Ihr letzter Satz jedoch ließ ihr keine Ruhe. Sie musste das Mädchen unterbrechen.
»Schlimmer als
sie?
«, fragte Alina verwirrt. »Wer, außer Suker, hält uns hier noch gefangen?«
47. Kapitel
Alexander Zorbach
E ine Frau? Suker hat eine Assistentin?«, fragte ich.
»Ja, und sie nennt sich Iris, was natürlich nicht ihr richtiger Name ist.«
Die Art, wie Tamara die Hände im Schoß faltete, ließ sie wie ein Schulmädchen im Rektorenzimmer wirken. »Das ist ein doppeldeutiger Scherz, mit dem sie ihre Opfer zusätzlich verhöhnen will.

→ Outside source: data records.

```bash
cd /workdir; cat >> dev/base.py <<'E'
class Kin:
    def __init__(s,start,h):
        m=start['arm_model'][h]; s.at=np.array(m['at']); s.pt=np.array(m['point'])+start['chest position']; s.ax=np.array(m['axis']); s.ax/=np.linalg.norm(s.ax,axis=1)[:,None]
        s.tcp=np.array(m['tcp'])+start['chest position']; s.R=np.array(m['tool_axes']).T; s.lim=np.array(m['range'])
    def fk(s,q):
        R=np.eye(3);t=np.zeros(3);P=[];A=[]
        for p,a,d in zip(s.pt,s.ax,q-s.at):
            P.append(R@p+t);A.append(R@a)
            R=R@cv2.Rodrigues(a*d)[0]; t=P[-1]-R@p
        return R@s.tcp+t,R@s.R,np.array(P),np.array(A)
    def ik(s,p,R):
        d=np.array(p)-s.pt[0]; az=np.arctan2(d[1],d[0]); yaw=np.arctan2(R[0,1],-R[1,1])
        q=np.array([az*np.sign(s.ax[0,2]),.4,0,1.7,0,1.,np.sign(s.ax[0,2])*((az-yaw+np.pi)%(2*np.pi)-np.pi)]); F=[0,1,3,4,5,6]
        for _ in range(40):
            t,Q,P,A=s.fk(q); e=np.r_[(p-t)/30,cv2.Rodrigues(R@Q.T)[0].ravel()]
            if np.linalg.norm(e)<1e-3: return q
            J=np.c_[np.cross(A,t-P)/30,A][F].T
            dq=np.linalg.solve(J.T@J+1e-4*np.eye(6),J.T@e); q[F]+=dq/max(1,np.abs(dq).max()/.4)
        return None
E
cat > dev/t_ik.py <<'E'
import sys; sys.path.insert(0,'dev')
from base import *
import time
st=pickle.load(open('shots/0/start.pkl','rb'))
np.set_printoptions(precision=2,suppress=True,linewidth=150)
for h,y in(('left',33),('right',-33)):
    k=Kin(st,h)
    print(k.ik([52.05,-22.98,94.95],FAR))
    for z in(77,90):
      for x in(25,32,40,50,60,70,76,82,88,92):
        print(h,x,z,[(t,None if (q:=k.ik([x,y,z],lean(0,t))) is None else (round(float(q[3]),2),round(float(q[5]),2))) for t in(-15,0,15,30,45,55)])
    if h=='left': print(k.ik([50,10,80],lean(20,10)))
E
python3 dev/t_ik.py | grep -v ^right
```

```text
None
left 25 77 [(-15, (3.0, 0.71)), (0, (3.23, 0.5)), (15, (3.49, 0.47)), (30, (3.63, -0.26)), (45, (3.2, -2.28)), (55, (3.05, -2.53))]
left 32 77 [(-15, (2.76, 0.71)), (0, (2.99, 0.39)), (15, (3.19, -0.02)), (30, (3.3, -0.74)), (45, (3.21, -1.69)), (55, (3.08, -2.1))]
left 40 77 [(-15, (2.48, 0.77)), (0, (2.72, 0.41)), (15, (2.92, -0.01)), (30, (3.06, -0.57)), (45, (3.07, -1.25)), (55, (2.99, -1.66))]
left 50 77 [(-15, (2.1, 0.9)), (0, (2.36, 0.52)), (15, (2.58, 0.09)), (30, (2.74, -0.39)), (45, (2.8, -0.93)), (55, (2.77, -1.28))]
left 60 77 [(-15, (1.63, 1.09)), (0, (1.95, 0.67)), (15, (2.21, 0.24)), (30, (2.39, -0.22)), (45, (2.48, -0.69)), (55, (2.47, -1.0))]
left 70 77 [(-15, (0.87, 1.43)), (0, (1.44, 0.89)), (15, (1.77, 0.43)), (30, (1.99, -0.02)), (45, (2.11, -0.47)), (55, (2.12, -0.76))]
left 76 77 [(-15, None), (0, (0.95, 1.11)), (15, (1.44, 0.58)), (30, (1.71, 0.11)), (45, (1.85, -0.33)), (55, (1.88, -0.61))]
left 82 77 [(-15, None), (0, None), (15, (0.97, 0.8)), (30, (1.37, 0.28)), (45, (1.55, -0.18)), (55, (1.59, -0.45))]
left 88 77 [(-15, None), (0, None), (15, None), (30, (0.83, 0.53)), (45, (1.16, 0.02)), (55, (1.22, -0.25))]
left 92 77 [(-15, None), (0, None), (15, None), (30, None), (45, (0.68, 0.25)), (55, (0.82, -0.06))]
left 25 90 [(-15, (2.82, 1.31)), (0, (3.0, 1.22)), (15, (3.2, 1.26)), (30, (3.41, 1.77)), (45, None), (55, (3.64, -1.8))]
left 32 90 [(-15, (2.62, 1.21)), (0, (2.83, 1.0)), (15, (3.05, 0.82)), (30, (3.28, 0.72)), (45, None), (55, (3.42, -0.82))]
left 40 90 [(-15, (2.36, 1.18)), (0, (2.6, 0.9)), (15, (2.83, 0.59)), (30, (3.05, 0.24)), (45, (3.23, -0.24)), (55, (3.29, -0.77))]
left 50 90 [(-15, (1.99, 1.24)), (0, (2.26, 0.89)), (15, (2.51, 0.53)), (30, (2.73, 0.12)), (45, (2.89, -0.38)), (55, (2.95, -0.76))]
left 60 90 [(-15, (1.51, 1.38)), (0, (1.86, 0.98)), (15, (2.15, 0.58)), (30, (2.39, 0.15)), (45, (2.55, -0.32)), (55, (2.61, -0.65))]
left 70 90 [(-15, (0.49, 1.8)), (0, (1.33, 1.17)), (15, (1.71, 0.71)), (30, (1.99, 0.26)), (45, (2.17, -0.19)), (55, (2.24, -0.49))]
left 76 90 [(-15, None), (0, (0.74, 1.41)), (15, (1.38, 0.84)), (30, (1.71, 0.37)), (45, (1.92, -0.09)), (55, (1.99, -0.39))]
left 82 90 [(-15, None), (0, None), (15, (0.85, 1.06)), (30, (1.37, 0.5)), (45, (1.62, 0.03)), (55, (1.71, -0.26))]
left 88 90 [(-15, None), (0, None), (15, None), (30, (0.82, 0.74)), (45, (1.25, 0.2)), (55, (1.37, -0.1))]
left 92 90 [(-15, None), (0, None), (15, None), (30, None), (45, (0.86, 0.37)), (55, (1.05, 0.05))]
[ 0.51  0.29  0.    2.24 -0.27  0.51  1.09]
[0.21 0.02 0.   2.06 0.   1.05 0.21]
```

Iris wie Auge, wenn Sie verstehen, was ich meine.«
Ich nickte. »Und diese Iris hilft Suker bei seinen Taten?«
»Helfen?« Tamara schüttelte den Kopf. »Oh nein, nein.
Helfen
ist das falsche Wort.«
Tamara tippte mit beiden Zeigefingern auf das Plexiglas ihrer Taucherbrille. »Denken Sie, das hier ist grausam?«
Ich sah ihr direkt in die Augen und nickte.
»Dann haben Sie keine Ahnung von Iris.«
Ich stand auf, einfach nur, weil ich das Gefühl hatte, irgendetwas tun zu müssen. Jeder Satz von Tamara elektrisierte mich mehr, und in diesem Moment war meine eigene Verletzung vergessen.
»Was hat Iris Ihnen angetan?«, fragte ich.
Ein Schauder durchlief Tamaras Körper. »Ich werde es Ihnen erzählen, jetzt, da es ohnehin nichts mehr ändert. Aber zuvor müsste ich etwas trinken, bitte. Könnten Sie so nett sein, mir ein Glas Wasser zu bringen?«
Ich drehte mich zu der zweiten Tür, rechts neben dem Eingang. »Lassen Sie es etwas laufen, bitte, ich mag es kalt«, rief sie mir hinterher, als ich das Badezimmer betrat. Da auch hier nur die Notbeleuchtung brannte, fiel es mir zunächst schwer, mich zu orientieren. Wie in Krankenhäusern üblich, wirkte es steril und anonym, trotz Tamaras persönlicher Habseligkeiten. Rechts eine Duschzelle, daneben das Toilettenbecken, über beiden baumelte eine rote Schnur, an der man im Notfall ziehen konnte. Während ich an das Waschbecken trat, sprach Tamara draußen weiter.
»Es war Iris, die mir die Augen zerschnitten hat.«
Ich nickte unbewusst.
Deswegen die groben Narben, die so gar nicht zu Sukers Fingerfertigkeit passten.
Langsam fügte es sich. Ich fühlte mich wie beim Zusammenfügen eines Modellbausatzes, bei dem man mit einigen Kleinteilen beginnt, ohne zu wissen, welchen Platz sie später im Gesamtobjekt einnehmen werden.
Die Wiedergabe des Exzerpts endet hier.